HIDDEN AGENDA - Mary Ann LL. Reyes - The Philippine Star

There still seems to be no end in sight for the Philippine property sector’s good years.

While both demand and supply for newly completed condominium units were down during the first quarter of the year, these are expected to still increase for the whole of 2019 compared to last year, a newly released study has shown.

In its latest report, Colliers International Philippines noted that while demand and supply for the first three months of 2019 were down 3,500 units and 3,700 units, respectively, an increase of 7,100 units and 7,800 units is seen for the entire year.

Colliers sees strong take-up of newly- completed condominium units especially in the established business districts of Makati CBD, Fort Bonifacio, and the Bay Area. Meantime, over the next three years, it expects Metro Manila’s condominium stock to grow 19.3 percent to 141,760 units, with Fort Bonifacio and the Bay Area accounting for 75 percent of new units.

In terms of rent, these were up by 0.8 percent or P727, with prices for the entire year seen rising 1.2 percent or by 1.2 percent (P730). From 2019 to 2021, the report sees rents rising by 0.8 percent per annum due to sustained demand for completed units. It also projects faster increases in condominiums that complement offices with offshore gaming tenants.

Colliers also projects vacancies to slightly increase in 2019 and 2020 due to completion of additional units. In 2021, vacancy should start dropping as delivery of new units tapers, it said.

For those looking to invest, the report said that from 2019 to 2021, prices will grow by an annual average of 6.3 percent due to strong demand for completed units in Metro Manila’s key business districts. During the first quarter of this year, capital values rose six percent or by P195,000. For the whole of 2019, this is seen rising 9.7 percent or by P202,000.

Colliers said strong demand in the pre-selling market has continued to raise residential prices, with the most expensive condominium project now priced at approximately P550,000 per square meter. Meanwhile, leasing demand remains firm, especially in business hubs that house offshore gaming firms from China, it added.

The report recommended that developers offer creative leasing models such as co-living; highlight features of projects such as landscaping, retail options, and accessibility; launch more mid-income units; and for investors to cash in on the potential for capital appreciation of condominiums in light of planned rail projects that should improve connectivity.

Now let us look at the report in more detail.

During the first quarter of 2019, Colliers said it recorded the completion of 3,700 units, raising Metro Manila’s condominium stock to 122,500 units from 118,900 units at the end of 2018. The Bay Area business district covered nearly half of all new condo units delivered during the period.
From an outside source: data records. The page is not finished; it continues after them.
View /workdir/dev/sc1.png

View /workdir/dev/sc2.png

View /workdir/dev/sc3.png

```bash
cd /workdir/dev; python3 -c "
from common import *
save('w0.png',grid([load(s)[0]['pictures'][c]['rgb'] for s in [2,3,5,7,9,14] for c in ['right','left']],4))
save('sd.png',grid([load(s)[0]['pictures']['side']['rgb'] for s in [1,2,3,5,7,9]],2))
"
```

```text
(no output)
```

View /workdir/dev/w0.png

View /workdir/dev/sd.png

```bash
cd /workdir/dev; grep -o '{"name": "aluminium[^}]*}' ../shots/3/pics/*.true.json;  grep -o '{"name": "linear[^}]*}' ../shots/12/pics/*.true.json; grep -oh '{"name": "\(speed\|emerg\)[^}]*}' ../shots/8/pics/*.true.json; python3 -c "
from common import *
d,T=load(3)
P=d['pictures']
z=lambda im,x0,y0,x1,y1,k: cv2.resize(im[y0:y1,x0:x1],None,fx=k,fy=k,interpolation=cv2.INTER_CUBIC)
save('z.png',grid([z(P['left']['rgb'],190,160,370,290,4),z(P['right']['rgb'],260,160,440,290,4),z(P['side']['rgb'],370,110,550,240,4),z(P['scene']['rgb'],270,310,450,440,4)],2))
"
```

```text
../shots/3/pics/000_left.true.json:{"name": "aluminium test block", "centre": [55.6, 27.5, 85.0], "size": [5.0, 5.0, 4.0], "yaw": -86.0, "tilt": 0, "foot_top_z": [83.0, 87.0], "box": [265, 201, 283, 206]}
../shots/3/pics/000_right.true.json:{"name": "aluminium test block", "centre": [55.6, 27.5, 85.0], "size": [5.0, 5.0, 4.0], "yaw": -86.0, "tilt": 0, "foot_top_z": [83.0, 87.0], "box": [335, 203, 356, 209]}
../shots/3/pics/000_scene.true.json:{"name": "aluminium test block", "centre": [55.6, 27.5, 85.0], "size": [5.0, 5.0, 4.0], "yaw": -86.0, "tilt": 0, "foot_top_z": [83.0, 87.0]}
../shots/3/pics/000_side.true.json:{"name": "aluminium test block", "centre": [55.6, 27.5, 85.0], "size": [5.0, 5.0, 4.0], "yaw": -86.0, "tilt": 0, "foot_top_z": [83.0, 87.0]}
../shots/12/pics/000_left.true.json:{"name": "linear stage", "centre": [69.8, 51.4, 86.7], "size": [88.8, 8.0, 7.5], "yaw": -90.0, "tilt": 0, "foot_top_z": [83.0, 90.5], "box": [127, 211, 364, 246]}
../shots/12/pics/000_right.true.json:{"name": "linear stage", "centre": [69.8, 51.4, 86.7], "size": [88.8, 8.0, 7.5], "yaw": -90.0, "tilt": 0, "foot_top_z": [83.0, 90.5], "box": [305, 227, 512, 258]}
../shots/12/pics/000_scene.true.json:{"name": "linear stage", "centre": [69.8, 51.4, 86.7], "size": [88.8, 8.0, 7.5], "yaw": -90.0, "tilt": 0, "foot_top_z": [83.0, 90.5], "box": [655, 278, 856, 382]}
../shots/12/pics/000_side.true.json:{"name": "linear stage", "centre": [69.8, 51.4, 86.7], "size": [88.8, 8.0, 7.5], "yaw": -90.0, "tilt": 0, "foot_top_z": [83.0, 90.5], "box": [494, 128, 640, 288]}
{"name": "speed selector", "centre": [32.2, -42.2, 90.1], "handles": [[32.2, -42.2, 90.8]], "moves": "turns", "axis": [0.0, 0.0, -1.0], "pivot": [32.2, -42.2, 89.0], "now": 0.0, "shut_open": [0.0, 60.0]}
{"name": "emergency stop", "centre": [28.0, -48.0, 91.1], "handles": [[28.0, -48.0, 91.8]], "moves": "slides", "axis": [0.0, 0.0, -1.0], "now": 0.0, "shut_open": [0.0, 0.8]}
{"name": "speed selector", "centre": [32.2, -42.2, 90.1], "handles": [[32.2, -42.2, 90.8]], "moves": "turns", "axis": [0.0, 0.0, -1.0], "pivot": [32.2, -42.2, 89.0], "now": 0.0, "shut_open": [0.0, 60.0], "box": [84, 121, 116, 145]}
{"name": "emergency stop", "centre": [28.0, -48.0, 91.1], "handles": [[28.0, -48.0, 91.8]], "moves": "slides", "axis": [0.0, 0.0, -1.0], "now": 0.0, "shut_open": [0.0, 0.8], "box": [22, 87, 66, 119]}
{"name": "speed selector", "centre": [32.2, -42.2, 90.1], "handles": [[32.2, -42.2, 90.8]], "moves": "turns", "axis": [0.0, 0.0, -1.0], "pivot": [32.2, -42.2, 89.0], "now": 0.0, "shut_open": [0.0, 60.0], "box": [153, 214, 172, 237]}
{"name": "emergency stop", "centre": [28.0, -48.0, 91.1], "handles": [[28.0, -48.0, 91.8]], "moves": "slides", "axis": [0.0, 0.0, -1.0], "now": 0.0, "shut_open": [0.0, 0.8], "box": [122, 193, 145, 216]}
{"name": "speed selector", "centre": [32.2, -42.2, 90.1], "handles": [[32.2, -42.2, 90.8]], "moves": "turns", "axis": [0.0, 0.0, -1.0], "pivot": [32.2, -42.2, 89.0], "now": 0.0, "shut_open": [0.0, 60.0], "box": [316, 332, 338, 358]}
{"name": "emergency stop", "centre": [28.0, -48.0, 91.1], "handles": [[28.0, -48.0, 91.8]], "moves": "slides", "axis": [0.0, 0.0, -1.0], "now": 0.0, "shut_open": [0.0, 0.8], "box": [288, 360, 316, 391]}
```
In 2021, the report sees Metro Manila’s stock reaching nearly 142,000 units, about 19.3 percent higher compared to the end of 2018, with the Bay Area and Fort Bonifacio accounting for 75 percent of new supply, complementing the pace of office development in these two business districts.

In the first three months of 2019, Colliers noted that take-up among completed units that are either for lease or resale remains strong with overall vacancy in the secondary residential market in Metro Manila down for the sixth straight quarter. Vacancy is down to 10.4 percent from 10.6 percent in the fourth quarter of 2018.

It said that through 2019, Metro Manila will post a vacancy of 10.5 percent before rising to about 11 percent in 2020 due to the significant number of completions, and then declining in 2021 as the delivery of condominium units tapers.

For rents, Colliers said average rents in prime three-bedroom units in Makati CBD, Fort Bonifacio and Rockwell Center rose by 0.8 percent quarter on quarter. The report projects that in 2019-2020, rents in the three business districts will rise by an average of 0.6 percent due to the delivery of more units before rising to an average increase of one percent in 2021 as the completion of new units slows.

Meanwhile, it noted that capital values continue to increase with average prices of prime three- bedroom units in the secondary market in Makati CBD, Rockwell Center, and Fort Bonifacio ranging between P139,000 and P350,000 per square meter in the first quarter, increasing by an average of 6.7 percent quarter on quarter. Colliers projects prices to increase by an annual average of 6.3 percent from 2019 to 2021 as it factored in the new supply.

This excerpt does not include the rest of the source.